Loren Snyder

No. 18
- Position: Quarterback

Personal information
- Born: November 28, 1963 (age 62) Yakima, Washington, U.S.
- Listed height: 6 ft 4 in (1.93 m)
- Listed weight: 207 lb (94 kg)

Career information
- High school: Thornton (CO)
- College: Northern Colorado
- NFL draft: 1987: undrafted

Career history
- Dallas Cowboys (1987); Denver Broncos (1988)*;
- * Offseason or practice squad member only

Awards and highlights
- All-NCC (1986);

Career NFL statistics
- Passing yards: 44
- TD–INT: 0-0
- Passer rating: 59.5
- Stats at Pro Football Reference

= Loren Snyder =

American football player (born 1963)

Loren Howard Snyder (born November 28, 1963) is an American former professional football player who was a quarterback in the National Football League (NFL) for the Dallas Cowboys. He played college football for the Northern Colorado Bears.

==Early life==
Snyder attended Thornton High School. He accepted a football scholarship from the Division II University of Northern Colorado. He was named a starter at quarterback as a sophomore, after passing senior Tom Aiello on the depth chart.

As a junior, he led the North Central Conference with 2,384 passing yards and 17 touchdown passes.

As a senior, he set a school single-season record with 2,724 passing yards, also breaking Mike Busch's North Central Conference 1984 mark. He additionally set school single-season records with 23 touchdown passes and 2,464 total offensive yards.

He finished his college career with 14 school records, including 6,214 passing yards, 6,874 total offensive yards and 48 touchdown passes. In 2010, he was inducted into the University of Northern Colorado Athletic Hall of Fame.

==Professional career==
Snyder was signed as an undrafted free agent by the Dallas Cowboys after the 1987 NFL draft. He was waived on August 31.

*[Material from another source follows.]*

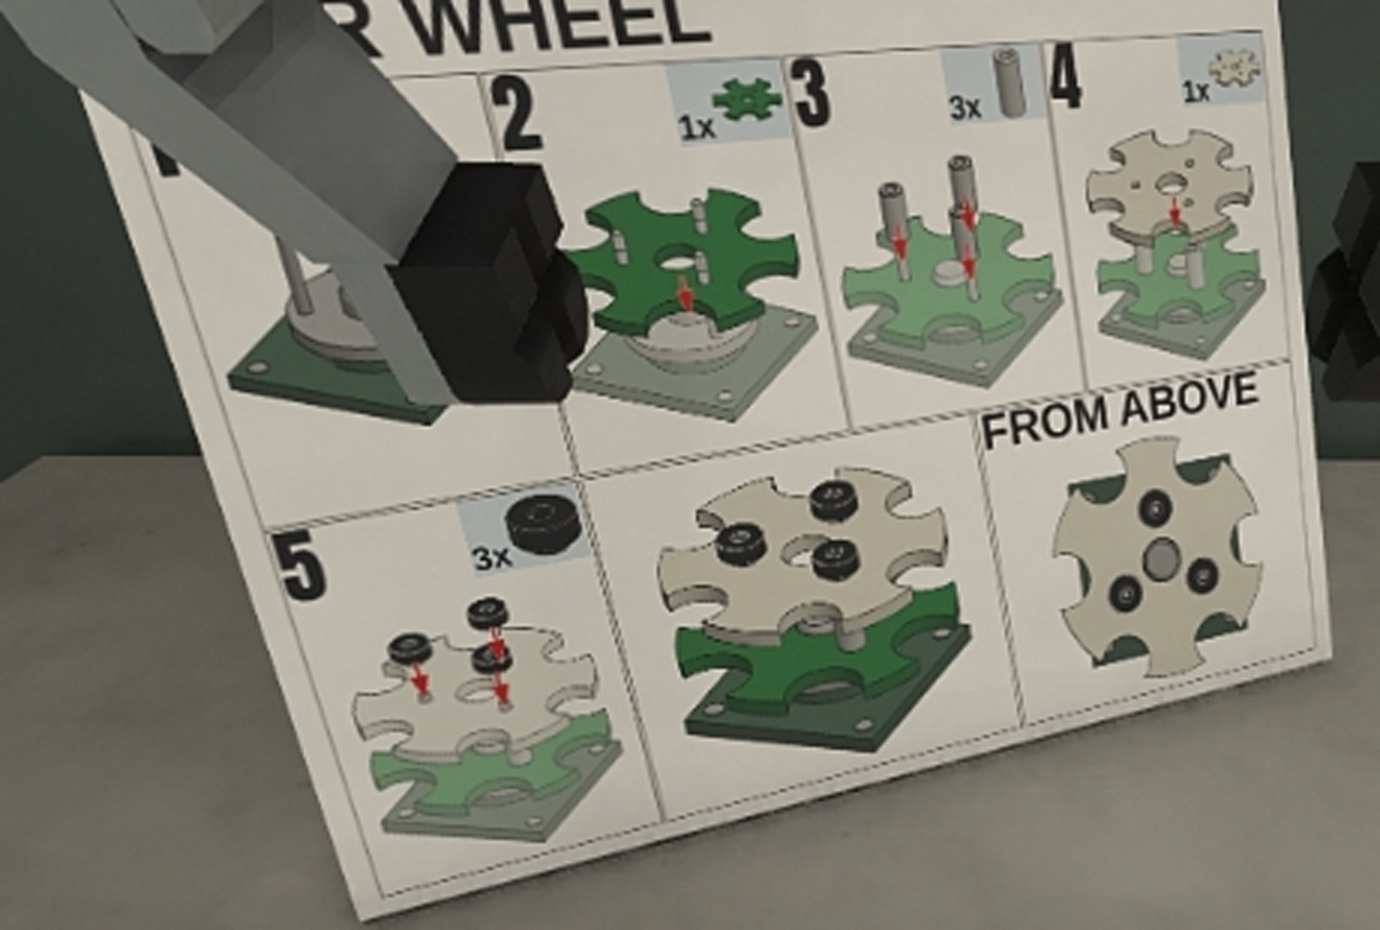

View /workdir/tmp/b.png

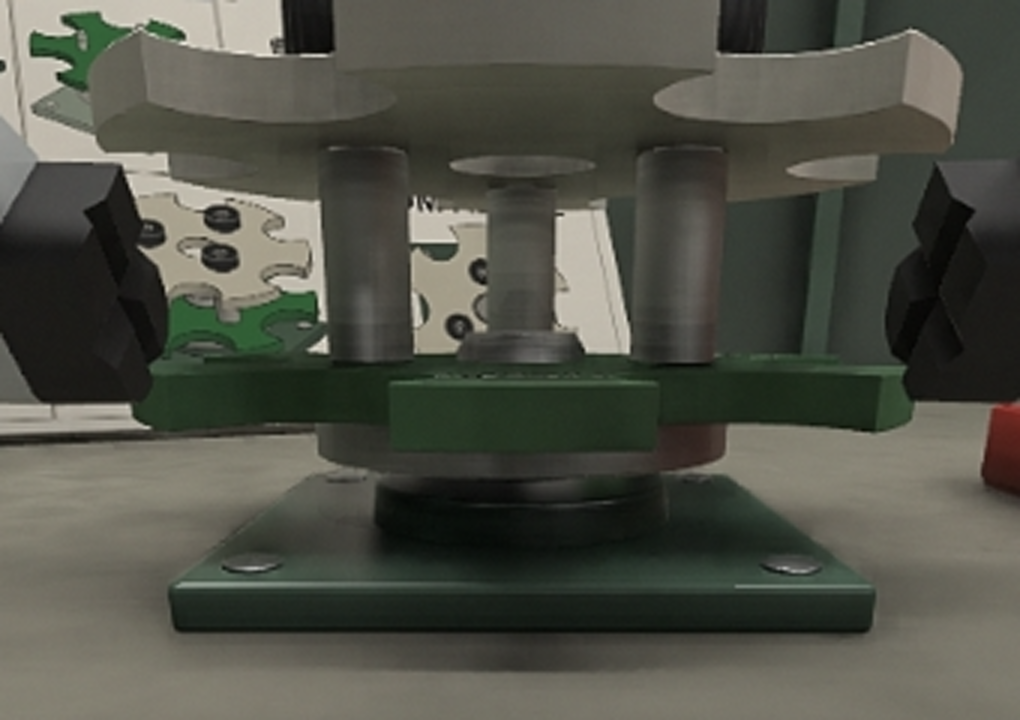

After the NFLPA strike was declared on the third week of the 1987 season, those contests were canceled (reducing the 16-game season to 15) and the NFL decided that the games would be played with replacement players. In September, he was re-signed to be a part of the Dallas replacement team that was given the mock name "Rhinestone Cowboys" by the media. He passed Stan Yagiello and Ben Bennett to become the third-string quarterback. He took over the offense in the third quarter of the game against the Philadelphia Eagles, to close out a 41-22 win, while tallying 4-of-8 completions for 44 yards. He appeared in 2 games, completing 4-of-9 passes for 44 yards. He was released on October 26.

On April 5, 1988, he was signed as a free agent by the Denver Broncos. He was released on August 15.

==Personal life==
In 2022, Snyder coached the Westview High School boys tennis team to a Division 1 CIF San Diego Section championship.